Le monde politique entre incompréhension et paternalisme
Construire des alliances et porter des propositions claires pour se donner une perspective
Avant 2018, les mobilisations relatives au changement climatique avaient été portées principalement par des ONG engagées depuis longtemps sur ces enjeux et des mouvements d’activistes. Comment expliquer le surgissement des grèves scolaires pour le climat depuis 2018 ? Comment s’est-il manifesté ? Et quelles perspectives s’ouvrent aujourd’hui pour ce mouvement dont la prochaine étape est prévue le 24 mai ?
Un mouvement de jeunesse mondial
C’est après l’étape décisive de l’été 2018, qui a été pour de nombreux pays l’été le plus chaud depuis des décennies, que la jeunesse a commencé à se mobiliser partout dans le monde sur les enjeux écologiques. L’indifférence du monde politique vis-à-vis des moins de 18 ans qui n’ont pas le droit de vote, ajouté à la prise de conscience générale du problème a conduit à un mouvement mondial de grèves scolaires pour le climat : “schoolstrikes4climate”, “Fridays4future” ou “Youth for Climate”³.
L’effet Greta Thunberg
Après les records de chaleur à l’été 2018, Greta Thunberg, lycéenne suédoise, a commencé une grève scolaire à l’extérieur du parlement suédois (Rikstag) pour inciter les politiciens à agir contre le changement climatique.

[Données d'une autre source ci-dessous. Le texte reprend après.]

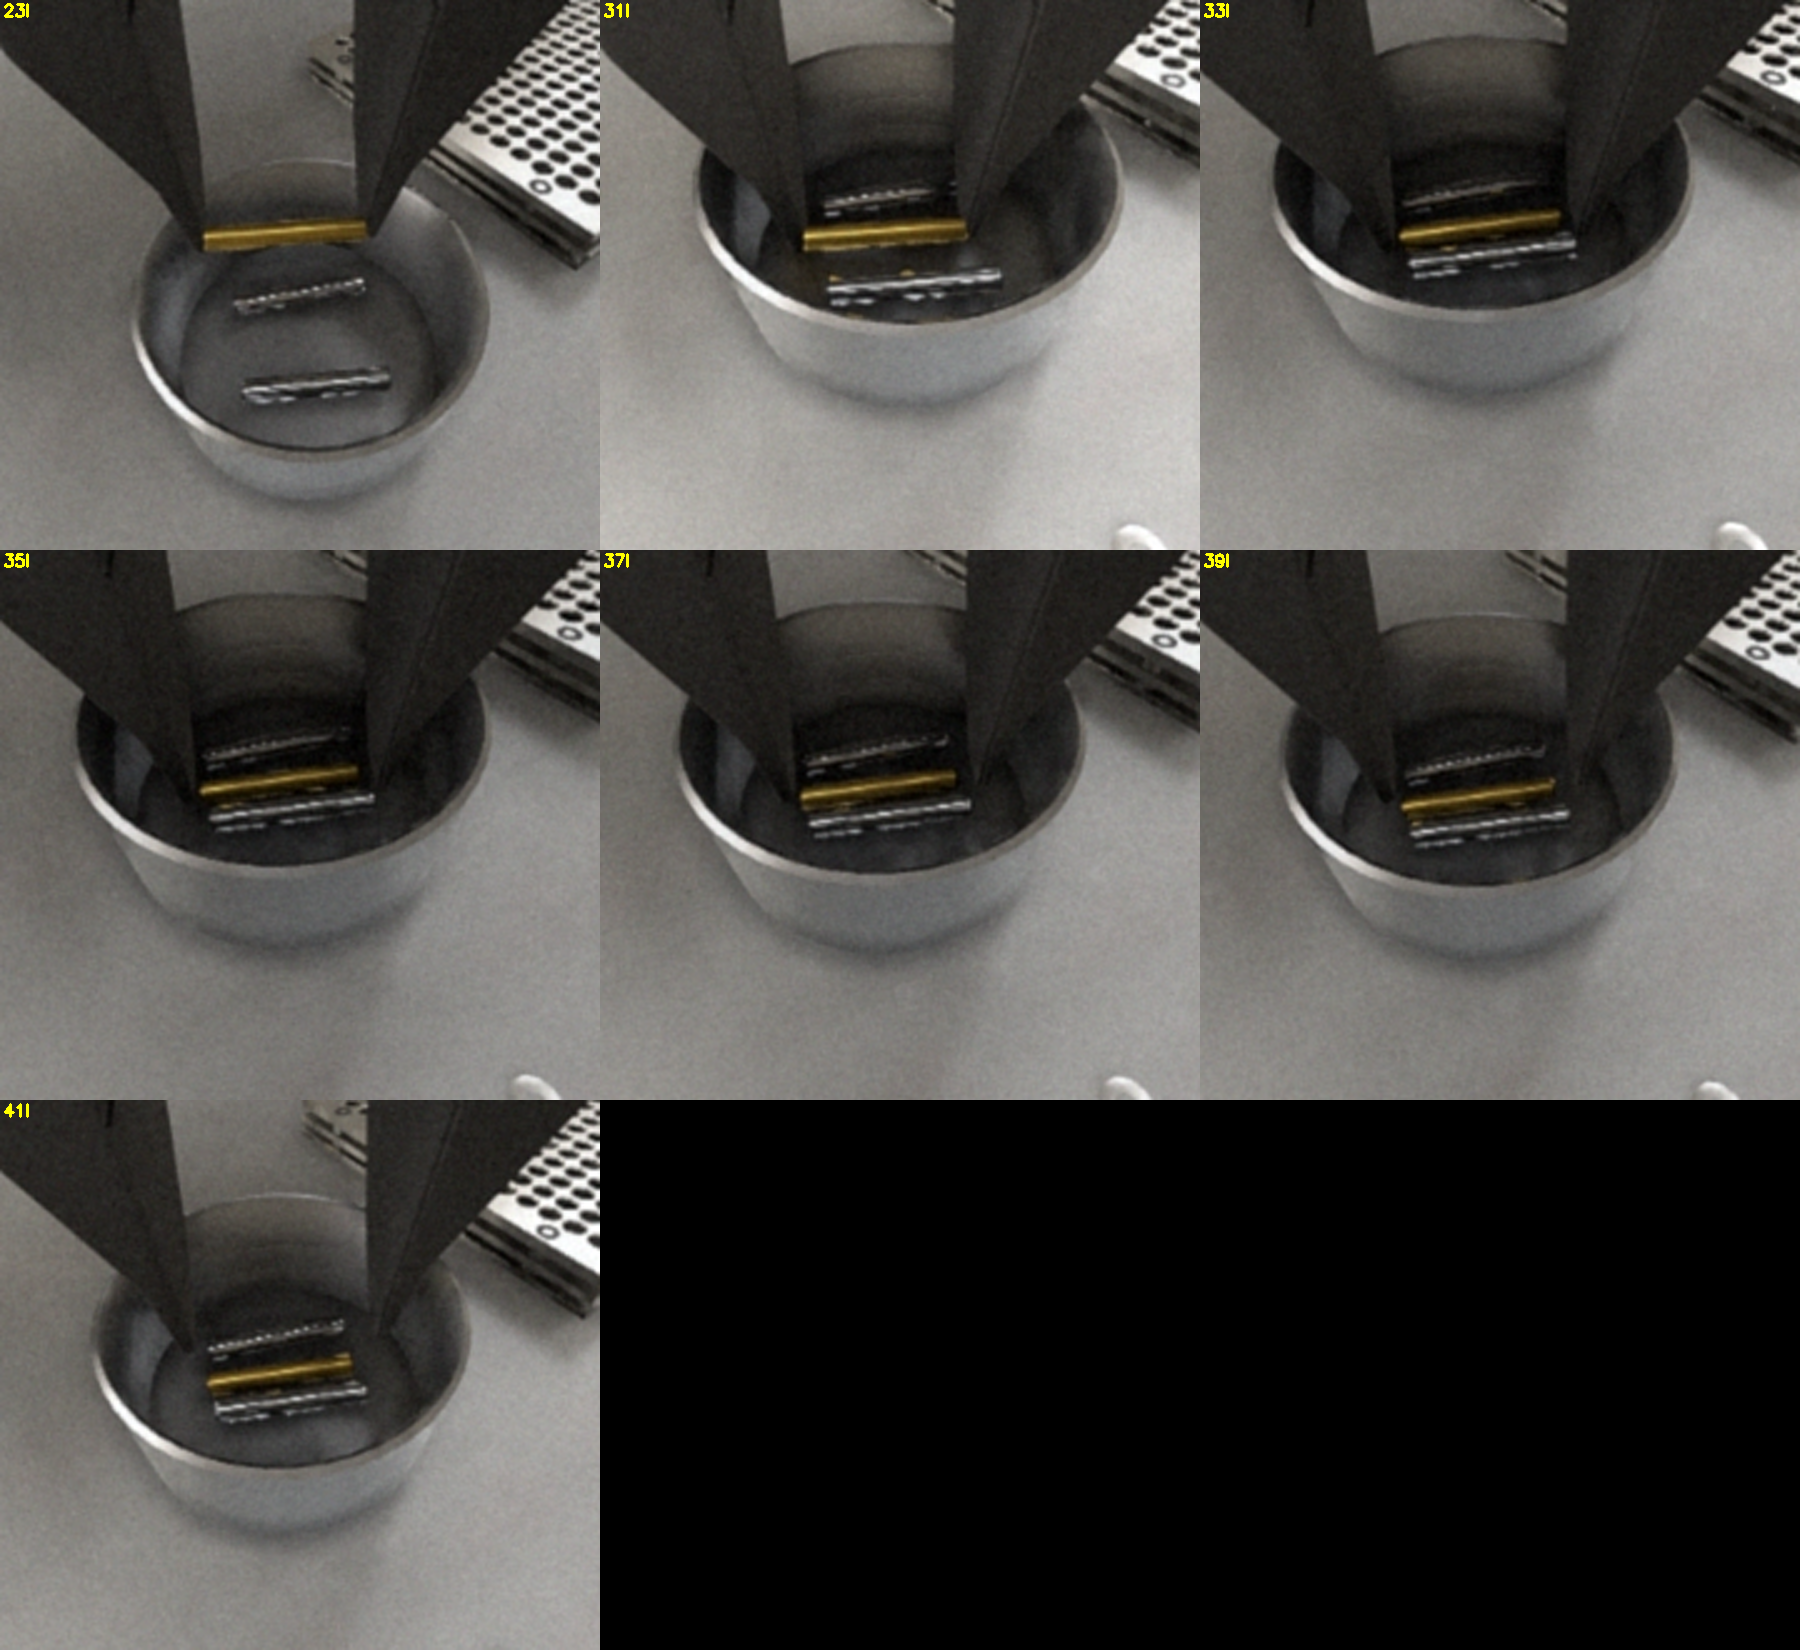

Dans une interview à CNN, Greta raconte avoir été inspirée par les adolescents américains réagissant à l’inaction du gouvernement pour contrôler les armes après la tuerie de Parkland. Elle espérait que son action aurait un effet sur les élections en Suède. Elle a mené cette action en dépit des résistances de ses parents, de sa fragilité, et surtout de l’indifférence apparente de la société. Paradoxalement, l’âge de Greta a rapidement cessé d’être un handicap pour être un élément de légitmité. Il est devenu le symbole de la nécessité de changer les choses pour le meilleur, garantissant qu’elle était éloignée du monde politique traditionnel. Et sa détermination lui a permis de devenir une figure centrale du mouvement qui émergeait.
Greta a peu à peu attiré l’attention. La radio suédoise Sverigeradio a diffusé un portrait d’elle dès août 2018. Un article du Guardian début septembre l’a ensuite propulsée au plan international. Elle a continué à gagner en influence lorsqu’Arnold Swarzenegger s’est mis à la suivre sur twitter et l’a invitée au sommet mondial autrichien de mai 2019. La conférence des Nations-Unies pour le climat (COP24) à Katowice en décembre 2018 a renforcé le mouvement; elle y a interpellé avec gravité les dirigeants du monde sur leur peur de devenir impopulaires et leur refus de dire les choses telles qu’elles sont. Ce discours a été relayé par les médias partout dans le monde. Il a aussi transformé Greta Thunberg en icône du mouvement des grèves climatiques.
Le nouveau mouvement climatique, les médias et l’effet boule de neige
Pendant les premiers mois – d’août à décembre 2018 -, les grèves scolaires consistaient largement en petits groupes de lycéens se rassemblant occasionnellement devant leurs parlements respectifs un jour d’école. Ces groupes sont devenus de plus en plus nombreux, particulièrement en Australie (pour réagir à l’absence de réponse du Premier ministre australien à l’interpellation) où jusqu’à fin novembre les grèves hebdomadaires attiraient des étudiants par milliers dans des villes comme Ballarat, Newcastle et Cairns.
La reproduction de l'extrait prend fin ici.